The 1st Edition Wilderness Survival Guide is also a book I read once and never used. I don’t remember being disgusted with it, but it never fit into any of my games, possibly because nothing important happens in the wilderness.

DMs are in the business of peddling illusions: illusions of meaningful choice to players when they are really on the rails; illusions of danger in a combat when maybe a fraction of a percent result in a TPK. Books like the 1e Wilderness Survival Guide, on the other hand, peddle an illusion to DMs. The illusion is that their campaign world is a real place, run by laws different from, but mirroring, the laws of the actual world. By rolling on the appropriate charts, the DM is running a universe. Many sourcebooks, especially those late in the run of any edition, lavish detailed rule considerations on things that rarely or never come up in play. Some of these make great reading: they allow DMs to imagine the perfect D&D game, with the DM able to raise a glorious edifice of simulated creation, using a million charts, all on hand, for players with infinite appetite for randomly-rolled minutia.

The Wilderness Guide has about 50 charts. I’ll list a few highlights: imagine having one of these situations come up in play and asking players to hold on while you find the appropriate page in the Wilderness Survival Guide.

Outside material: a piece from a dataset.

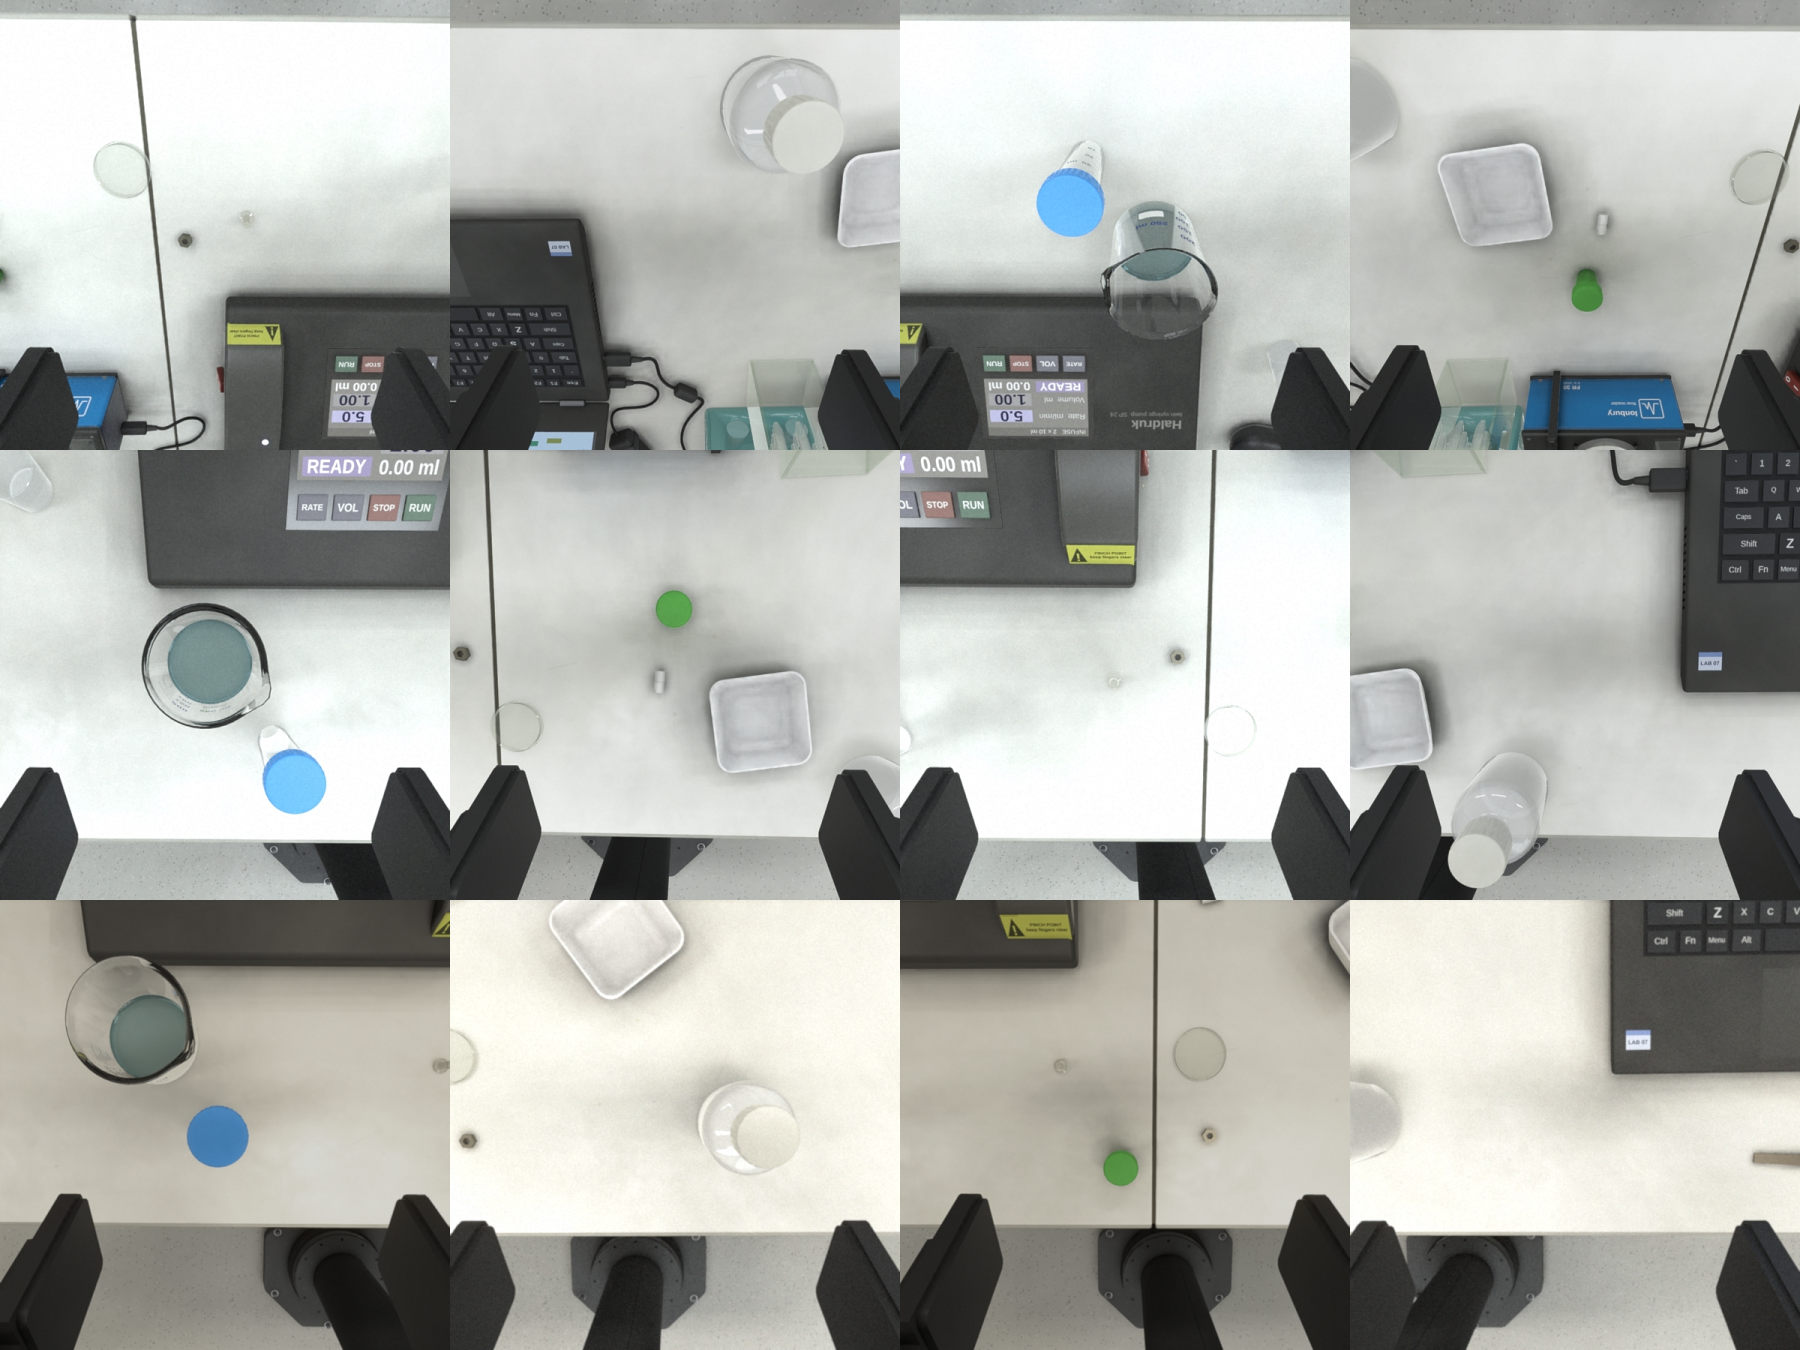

-Effects of Clothing and Armor on Personal Temperature (for instance, in temperatures of 0 to 30, you are 10 degrees warmer if you are wearing banded mail)
-Damage from Free Fall or Severe Slope (this is a replacement for the classic 1d6 damage per 10 feet fallen rule: damage ramps up more quickly in this chart, maxing out at 20d6 for a 50-foot fall.)
-Grappling Success (I thought at first this was modifiers to the Grappling rules, modified for fighting on a slope, which would be HILARIOUS; but in fact it is chance of using a grappling hook on various slopes, modified by how slippery they are.)
-Chance of Food Spoilage (modified by type of food and temperature)
-Campfire Characteristics (degrees of heat by different types of campfires, provided at 10-foot increments from the fire up to 60 feet: what circumstance ever forces anyone to remain more than 10 feet from the fire?)
-Availability of Fuel (maybe in the desert, you can only make a Small campfire, which is trouble for the guys 40 feet away from it!)
-Reactions of Animals (where you can find out, I kid you not, the effects of odors on a yak! The effects are “6/10/12”)

None of these charts, nor most of the rules, have any relation to what happens in actual play. In a real D&D game, the DM has plot points he wants to hit, encounters he wants to run, and a ton of books open. While the PCs journey from the city to the ruined temple, the DM could remember all the relevant charts in the Wilderness Survival Guide, flip to the appropriate pages, and roll on the various percentile charts – but it’ll be easier to say “Ok, you get there without incident”, which is probably what he’ll do.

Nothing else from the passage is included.